Через несколько дней после похорон в город внезапно приехала Ленка. У неё случился выкидыш, после кровотечения началось воспаление, и ей пришлось ехать в городскую больницу, чтобы пройти чистку. После операции она осталась пожить сутки у тёти Любы, и в это время как раз прошло девять дней со дня дяди Витиной смерти.
Грустные события снова собрали нас втроём, как уже почти два года назад под звёздным небом в Мальцеве, расположили к разговорам.
– Он ведь мой любимый братик был, девочки, – говорила тётя Люба. – Пойдём вот с ним, с Зиной, – Пашка-то уже старше был – на речку. Извозимся все в песке, изгваздаемся! Пойдём домой чумазые. Маманька как увидит нас, кричит: «Вы где были?!» А мы ей: «На речке». Она кричит опять: «Там вода-то есть?»
Тётя Люба пыталась улыбаться, глядела на нас тревожными плачущими глазами. Видно было, что смерть брата сильно надломила её.
– Рустам-то приходил? – спросила Лена.
– Приходил, да что он мне скажет? Брат, говорит, не сын и не отец.
– Ну-ну… – неопределённым тоном, то ли соглашаясь, то ли осуждая, изрекла Ленка. – Что ему ещё сказать.
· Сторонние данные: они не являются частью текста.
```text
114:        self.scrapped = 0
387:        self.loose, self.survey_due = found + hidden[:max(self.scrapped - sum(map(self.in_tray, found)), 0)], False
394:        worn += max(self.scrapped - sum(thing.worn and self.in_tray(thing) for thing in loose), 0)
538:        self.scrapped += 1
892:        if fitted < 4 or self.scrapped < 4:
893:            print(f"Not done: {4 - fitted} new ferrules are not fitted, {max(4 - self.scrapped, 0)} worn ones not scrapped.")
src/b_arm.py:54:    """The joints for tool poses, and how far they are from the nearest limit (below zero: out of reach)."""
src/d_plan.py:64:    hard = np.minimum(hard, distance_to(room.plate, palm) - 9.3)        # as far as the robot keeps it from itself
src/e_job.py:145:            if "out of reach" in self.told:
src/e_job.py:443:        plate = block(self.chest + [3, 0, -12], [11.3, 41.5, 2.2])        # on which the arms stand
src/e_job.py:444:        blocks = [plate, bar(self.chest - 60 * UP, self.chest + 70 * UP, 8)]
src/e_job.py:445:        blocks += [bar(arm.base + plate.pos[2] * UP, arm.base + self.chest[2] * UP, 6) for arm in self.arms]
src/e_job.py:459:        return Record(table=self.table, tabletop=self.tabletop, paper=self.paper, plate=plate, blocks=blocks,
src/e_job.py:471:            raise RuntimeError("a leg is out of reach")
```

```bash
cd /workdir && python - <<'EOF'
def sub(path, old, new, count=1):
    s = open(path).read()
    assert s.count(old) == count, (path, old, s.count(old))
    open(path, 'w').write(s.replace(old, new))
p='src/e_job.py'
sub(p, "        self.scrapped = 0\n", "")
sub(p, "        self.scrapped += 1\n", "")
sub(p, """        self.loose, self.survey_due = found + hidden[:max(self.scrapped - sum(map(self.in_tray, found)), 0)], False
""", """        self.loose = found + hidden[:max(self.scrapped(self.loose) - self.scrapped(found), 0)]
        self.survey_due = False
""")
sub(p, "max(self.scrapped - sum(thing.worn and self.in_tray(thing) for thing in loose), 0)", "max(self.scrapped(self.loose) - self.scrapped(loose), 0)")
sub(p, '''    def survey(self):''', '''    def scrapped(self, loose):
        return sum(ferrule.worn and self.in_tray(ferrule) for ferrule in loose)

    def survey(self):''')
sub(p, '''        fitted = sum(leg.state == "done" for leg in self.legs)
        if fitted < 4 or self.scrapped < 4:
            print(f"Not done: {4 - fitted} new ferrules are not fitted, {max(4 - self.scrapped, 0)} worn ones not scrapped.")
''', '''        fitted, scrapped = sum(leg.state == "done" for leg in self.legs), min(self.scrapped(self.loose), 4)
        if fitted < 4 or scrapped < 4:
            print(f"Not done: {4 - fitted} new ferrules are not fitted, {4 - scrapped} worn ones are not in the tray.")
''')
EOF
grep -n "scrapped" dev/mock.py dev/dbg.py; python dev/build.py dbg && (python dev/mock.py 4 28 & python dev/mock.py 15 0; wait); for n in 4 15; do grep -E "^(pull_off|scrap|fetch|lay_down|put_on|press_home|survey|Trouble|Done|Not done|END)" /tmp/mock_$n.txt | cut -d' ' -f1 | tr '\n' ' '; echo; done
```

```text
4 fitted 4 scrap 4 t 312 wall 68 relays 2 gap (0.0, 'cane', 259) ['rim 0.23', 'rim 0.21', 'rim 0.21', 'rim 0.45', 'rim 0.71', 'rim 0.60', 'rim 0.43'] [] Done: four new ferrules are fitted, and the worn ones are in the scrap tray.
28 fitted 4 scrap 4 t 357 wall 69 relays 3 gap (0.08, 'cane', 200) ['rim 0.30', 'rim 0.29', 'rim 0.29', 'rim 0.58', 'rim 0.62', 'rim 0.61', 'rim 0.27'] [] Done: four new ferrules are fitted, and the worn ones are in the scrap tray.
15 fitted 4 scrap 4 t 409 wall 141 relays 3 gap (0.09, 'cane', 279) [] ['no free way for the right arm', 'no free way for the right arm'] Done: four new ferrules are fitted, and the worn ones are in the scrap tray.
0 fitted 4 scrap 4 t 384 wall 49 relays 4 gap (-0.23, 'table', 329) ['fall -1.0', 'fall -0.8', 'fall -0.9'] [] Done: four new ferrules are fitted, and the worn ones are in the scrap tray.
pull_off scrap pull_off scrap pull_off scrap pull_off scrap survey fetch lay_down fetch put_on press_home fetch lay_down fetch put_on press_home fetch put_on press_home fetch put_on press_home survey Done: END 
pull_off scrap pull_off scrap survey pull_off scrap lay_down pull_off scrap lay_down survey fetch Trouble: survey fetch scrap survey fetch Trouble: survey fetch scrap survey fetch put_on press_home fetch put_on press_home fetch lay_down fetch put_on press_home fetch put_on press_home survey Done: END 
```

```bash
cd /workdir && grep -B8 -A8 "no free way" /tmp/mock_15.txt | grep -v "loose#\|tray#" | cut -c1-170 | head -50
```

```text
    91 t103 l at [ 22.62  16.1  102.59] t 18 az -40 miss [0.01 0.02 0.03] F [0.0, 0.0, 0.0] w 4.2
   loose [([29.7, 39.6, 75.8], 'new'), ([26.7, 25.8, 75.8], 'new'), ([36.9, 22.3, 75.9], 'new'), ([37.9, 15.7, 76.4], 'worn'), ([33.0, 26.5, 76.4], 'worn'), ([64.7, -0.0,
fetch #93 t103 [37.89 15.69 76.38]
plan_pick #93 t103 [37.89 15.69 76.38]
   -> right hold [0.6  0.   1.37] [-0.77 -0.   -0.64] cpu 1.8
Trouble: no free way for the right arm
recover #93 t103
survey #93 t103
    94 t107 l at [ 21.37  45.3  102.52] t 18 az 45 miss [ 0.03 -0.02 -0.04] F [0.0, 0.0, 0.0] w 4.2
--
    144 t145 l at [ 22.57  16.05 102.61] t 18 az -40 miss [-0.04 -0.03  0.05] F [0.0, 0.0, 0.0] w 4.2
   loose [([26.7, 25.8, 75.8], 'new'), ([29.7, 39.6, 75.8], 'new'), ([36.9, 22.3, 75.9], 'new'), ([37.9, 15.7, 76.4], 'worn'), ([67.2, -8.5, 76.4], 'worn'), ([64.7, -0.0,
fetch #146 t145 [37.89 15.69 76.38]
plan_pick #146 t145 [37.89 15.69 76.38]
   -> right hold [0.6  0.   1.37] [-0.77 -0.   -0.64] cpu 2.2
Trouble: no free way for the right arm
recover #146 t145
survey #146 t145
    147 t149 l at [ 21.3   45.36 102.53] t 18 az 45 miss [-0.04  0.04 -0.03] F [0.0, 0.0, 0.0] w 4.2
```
Вот зачем он тебе, тётя Люба, нужен?
– Не знаю. Привыкла я к нему. Плохо будет без него.
– А с ним хорошо, что ли? Всё равно у него семья своя. Побудет тут с тобой, потешится и свалит обратно туда. Как кот по весне, шарахается тудым, сюдым. Разве положишься на такого?
– Он же татарин. У них принято, что две жены можно.
В ответ на это Ленка от души матерно выругалась.